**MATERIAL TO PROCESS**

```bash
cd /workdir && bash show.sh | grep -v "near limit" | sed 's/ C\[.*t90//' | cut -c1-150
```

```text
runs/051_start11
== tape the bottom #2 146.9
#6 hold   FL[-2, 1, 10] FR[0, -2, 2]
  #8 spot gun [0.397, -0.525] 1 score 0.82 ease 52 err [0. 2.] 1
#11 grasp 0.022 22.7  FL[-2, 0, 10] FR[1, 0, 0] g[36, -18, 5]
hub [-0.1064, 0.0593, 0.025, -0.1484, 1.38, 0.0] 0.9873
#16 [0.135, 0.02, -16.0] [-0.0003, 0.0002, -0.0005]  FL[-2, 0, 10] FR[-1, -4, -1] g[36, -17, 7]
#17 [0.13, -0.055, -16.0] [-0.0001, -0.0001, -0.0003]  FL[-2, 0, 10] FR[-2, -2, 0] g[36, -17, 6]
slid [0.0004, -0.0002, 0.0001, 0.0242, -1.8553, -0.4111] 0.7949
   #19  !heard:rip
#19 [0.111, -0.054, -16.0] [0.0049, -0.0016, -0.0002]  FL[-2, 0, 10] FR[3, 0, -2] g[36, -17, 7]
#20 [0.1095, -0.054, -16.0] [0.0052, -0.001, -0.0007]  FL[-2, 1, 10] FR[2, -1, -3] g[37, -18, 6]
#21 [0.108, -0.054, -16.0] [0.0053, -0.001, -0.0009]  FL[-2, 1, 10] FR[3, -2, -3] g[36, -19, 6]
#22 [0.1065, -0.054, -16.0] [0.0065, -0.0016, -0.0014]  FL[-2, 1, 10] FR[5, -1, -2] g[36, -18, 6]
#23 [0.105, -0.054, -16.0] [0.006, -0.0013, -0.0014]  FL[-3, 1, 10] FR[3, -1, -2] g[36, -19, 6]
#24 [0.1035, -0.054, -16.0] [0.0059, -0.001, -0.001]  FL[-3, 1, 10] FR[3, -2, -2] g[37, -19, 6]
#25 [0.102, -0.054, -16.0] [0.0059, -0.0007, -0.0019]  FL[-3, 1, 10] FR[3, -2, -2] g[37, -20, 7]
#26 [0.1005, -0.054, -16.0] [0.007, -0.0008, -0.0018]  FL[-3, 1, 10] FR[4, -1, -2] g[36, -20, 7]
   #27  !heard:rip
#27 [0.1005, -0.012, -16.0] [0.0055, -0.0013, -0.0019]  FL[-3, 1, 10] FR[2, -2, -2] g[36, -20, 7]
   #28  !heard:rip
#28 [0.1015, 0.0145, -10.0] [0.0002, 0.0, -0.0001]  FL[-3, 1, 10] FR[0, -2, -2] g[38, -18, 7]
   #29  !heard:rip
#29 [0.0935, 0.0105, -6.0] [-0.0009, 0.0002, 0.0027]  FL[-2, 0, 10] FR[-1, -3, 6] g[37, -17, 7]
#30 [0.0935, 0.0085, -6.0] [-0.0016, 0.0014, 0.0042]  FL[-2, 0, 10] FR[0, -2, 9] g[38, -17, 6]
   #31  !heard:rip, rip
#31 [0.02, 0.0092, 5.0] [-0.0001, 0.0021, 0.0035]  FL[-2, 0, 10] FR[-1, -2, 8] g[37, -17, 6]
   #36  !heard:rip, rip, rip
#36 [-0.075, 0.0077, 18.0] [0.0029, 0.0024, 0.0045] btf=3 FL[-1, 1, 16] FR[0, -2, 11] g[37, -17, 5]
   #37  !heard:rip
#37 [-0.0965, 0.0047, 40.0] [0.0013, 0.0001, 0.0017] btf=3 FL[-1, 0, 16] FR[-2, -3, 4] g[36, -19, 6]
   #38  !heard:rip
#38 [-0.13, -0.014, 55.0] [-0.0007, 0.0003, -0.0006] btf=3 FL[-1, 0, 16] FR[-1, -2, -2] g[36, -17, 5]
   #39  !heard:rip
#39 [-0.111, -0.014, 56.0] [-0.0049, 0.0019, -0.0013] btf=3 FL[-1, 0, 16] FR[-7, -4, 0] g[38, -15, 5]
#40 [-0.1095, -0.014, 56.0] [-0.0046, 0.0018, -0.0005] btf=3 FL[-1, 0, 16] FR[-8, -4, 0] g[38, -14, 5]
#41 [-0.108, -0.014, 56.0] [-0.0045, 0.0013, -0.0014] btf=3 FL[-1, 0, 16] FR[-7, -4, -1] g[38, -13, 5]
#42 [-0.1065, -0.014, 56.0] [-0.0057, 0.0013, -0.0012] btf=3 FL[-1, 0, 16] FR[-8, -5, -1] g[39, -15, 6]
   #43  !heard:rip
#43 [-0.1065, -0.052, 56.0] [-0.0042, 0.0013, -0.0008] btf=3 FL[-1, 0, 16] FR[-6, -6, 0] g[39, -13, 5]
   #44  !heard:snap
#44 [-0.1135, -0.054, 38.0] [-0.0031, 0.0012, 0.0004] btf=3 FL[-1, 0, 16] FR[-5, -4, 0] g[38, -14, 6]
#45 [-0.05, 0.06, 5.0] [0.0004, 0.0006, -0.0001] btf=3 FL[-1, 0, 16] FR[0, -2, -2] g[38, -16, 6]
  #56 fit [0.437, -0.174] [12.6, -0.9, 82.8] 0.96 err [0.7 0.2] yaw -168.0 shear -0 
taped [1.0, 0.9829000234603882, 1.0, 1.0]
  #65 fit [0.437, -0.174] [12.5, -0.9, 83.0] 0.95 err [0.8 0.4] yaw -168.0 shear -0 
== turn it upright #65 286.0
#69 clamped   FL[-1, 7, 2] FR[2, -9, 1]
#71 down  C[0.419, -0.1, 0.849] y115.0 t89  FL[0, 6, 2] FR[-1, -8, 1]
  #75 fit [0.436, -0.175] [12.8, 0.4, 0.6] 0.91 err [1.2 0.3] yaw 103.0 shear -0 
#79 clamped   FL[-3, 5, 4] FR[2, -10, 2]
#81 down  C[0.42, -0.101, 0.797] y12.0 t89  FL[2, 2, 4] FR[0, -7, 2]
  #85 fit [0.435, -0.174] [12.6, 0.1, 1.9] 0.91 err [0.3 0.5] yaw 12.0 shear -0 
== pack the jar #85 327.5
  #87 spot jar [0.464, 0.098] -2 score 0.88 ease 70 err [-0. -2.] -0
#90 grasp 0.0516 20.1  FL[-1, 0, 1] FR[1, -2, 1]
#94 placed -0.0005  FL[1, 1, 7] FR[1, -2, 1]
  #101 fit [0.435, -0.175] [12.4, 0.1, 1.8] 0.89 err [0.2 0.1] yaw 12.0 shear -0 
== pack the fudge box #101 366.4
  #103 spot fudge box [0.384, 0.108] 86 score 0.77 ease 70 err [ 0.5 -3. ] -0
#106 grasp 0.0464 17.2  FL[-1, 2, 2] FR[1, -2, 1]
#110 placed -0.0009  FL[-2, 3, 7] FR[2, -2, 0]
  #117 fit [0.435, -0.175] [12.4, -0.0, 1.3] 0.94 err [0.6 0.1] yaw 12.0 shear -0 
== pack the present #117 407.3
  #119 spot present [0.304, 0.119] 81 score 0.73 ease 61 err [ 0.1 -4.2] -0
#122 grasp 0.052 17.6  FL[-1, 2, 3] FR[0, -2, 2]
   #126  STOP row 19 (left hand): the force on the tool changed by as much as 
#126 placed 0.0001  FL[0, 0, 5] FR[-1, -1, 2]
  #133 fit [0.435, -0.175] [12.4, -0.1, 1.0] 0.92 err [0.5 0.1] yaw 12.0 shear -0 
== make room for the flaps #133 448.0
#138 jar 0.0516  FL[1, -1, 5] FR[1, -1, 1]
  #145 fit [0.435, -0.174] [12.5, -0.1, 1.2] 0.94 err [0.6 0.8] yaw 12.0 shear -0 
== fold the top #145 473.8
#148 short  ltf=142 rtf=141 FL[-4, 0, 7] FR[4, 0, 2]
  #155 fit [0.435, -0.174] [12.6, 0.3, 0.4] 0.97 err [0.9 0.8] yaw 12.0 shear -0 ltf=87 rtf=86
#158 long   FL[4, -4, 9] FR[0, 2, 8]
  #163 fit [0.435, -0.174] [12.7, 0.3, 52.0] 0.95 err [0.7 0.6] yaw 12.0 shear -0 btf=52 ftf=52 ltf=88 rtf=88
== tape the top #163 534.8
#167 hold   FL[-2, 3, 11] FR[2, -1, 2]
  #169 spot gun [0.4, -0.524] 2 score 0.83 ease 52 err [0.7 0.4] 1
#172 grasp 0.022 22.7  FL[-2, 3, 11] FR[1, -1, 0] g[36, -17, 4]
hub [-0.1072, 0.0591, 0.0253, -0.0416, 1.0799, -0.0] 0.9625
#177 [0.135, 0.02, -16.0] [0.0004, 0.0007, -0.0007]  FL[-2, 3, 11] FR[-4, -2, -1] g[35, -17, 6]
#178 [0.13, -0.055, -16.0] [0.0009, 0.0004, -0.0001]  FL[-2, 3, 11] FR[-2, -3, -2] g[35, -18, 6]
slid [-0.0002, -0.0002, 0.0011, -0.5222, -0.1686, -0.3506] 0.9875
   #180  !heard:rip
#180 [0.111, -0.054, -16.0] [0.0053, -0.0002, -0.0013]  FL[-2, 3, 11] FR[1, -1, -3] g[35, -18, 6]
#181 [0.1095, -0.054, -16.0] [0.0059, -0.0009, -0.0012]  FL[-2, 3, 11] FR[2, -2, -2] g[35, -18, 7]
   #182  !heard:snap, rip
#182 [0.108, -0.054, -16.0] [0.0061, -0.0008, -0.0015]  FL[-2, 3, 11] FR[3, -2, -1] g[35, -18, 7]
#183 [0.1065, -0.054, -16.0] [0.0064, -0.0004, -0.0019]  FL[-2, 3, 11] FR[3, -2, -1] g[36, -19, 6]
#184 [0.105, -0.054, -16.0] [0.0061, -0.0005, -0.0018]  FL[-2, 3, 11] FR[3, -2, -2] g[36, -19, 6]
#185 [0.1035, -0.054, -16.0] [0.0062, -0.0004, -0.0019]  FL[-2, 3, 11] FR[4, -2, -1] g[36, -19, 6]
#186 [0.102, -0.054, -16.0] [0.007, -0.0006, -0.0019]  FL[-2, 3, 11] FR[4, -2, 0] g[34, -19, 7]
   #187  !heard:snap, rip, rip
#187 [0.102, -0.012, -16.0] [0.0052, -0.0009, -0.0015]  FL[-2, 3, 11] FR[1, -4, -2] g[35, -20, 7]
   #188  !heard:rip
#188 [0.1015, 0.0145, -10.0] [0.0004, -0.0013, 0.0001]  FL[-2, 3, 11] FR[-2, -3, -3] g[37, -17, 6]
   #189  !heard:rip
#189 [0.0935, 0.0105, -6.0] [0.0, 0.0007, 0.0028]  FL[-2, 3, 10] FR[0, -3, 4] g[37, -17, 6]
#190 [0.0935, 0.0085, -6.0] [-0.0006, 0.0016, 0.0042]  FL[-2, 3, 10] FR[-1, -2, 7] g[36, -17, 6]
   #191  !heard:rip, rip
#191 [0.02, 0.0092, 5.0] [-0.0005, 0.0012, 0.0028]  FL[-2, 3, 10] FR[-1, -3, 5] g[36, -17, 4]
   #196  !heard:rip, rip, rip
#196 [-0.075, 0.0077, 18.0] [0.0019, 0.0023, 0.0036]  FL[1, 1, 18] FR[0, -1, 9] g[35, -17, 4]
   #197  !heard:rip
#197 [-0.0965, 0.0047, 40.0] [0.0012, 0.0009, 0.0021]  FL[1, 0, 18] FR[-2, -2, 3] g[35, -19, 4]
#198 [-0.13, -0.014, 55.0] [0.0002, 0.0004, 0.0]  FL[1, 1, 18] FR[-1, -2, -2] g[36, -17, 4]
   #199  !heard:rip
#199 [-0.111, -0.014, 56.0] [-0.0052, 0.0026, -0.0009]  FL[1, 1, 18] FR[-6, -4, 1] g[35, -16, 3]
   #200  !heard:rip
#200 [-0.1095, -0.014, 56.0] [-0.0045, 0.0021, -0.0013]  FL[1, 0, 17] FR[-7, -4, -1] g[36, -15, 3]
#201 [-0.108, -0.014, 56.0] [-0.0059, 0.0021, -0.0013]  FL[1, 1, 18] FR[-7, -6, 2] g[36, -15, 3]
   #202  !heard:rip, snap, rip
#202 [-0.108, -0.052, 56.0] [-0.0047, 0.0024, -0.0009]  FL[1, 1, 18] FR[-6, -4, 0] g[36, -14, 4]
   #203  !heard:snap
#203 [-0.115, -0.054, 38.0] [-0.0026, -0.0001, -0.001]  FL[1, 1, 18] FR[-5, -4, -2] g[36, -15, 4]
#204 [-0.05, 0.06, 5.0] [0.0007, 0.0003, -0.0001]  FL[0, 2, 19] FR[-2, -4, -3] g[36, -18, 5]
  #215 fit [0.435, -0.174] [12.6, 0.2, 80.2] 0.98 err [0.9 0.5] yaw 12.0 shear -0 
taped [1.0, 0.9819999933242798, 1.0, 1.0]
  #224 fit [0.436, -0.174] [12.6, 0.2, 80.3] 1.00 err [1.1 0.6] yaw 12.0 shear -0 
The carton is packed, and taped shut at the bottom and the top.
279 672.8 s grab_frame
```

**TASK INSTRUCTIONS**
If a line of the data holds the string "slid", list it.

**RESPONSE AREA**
slid [0.0004, -0.0002, 0.0001, 0.0242, -1.8553, -0.4111] 0.7949
slid [-0.0002, -0.0002, 0.0011, -0.5222, -0.1686, -0.3506] 0.9875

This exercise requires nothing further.